If a step-dad can can chime in...
I find it difficult sometimes because the girl's dad only parents on request. He does do parent's evening, events etc as long as he's reminded the day before but he wouldn't ever notice if he wasn't informed. My girlfriend simply strives to keep him involved as much as possible, for the girl's benefit and to be honest, for his too.
Meanwhile, the girls live with us 12 days out of 14 and I try to balance basically fathering them full time with tying to work out where this line is that I shouldn't cross. They're only 3 and 7 and basically the focus of my life. I love my girlfriend so much and couldn't contemplate losing her but the thought of ever losing those two girls cuts so much deeper.

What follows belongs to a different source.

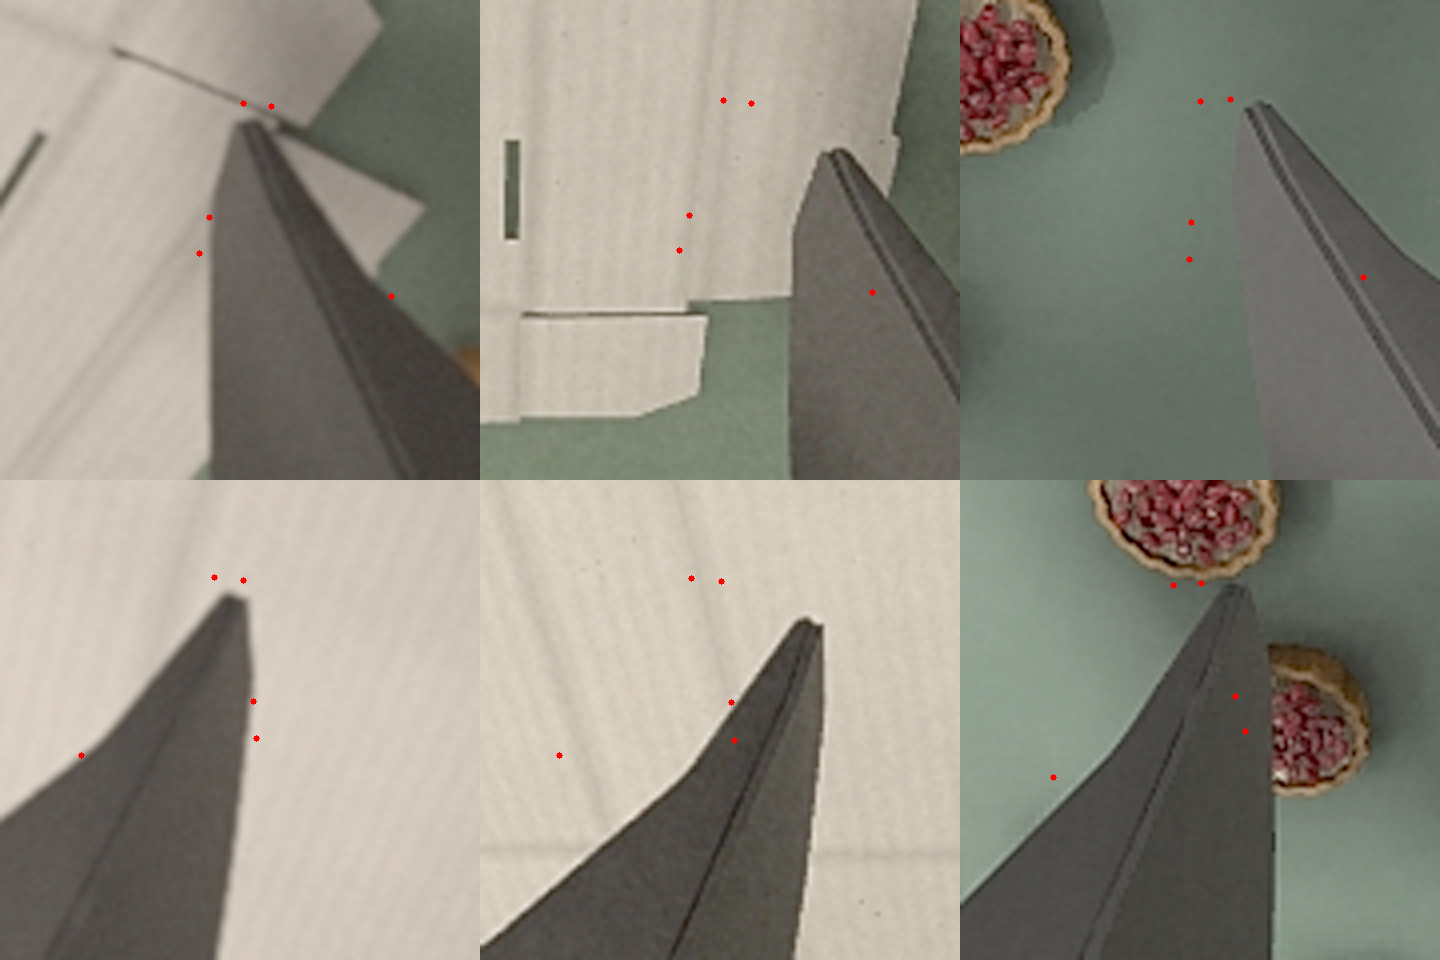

And then there's days like when the 3yr old started kindergarten and their dad calls in the evening. My gf starts telling about the little one's first day and he says he's not really interested, he just wanted to chat with my gf. I'd taken the next day off work and arranged to work from home the day after because we agreed with the kindergarten that she should be eased in with short days to begin with, and their dad couldn't be arsed to hear a couple of sentences about how she had done?
He's still in love with her (it was a very dependent relationship in which she basically mothered him, which I think is why it's hard for him to move on.) I don't blame him obviously. I never have even the first moment's worry about my gf's feelings, so that's not an issue, but yes, it's difficult that they are by necessity close still to co-parent the girls.
He's actually doing a better job of showing an interest and making the most of his weekends, to be fair. And to his credit he doesn't just totally Disney Dad them either - they might get more candy but he doesn't spoil them in an over the top way and they undeniably come back happy. And we actually get on pretty well with eachother. He hates me in the sense that I'm with his ex, but actually has no issues with me as a person.
It's just difficult. The bond him and my gf will always share, the knowledge that he will always (and rightly so) mean more to the girls than I do, the slightly infuriating knowledge that he isn't quite shit enough for me to really feel hard done by over it.
Hmm, sorry, I ranted a bit. Life is actually really good and I don't regret deciding to invest everything in this family for a second but maybe I bottle one or two frustrations.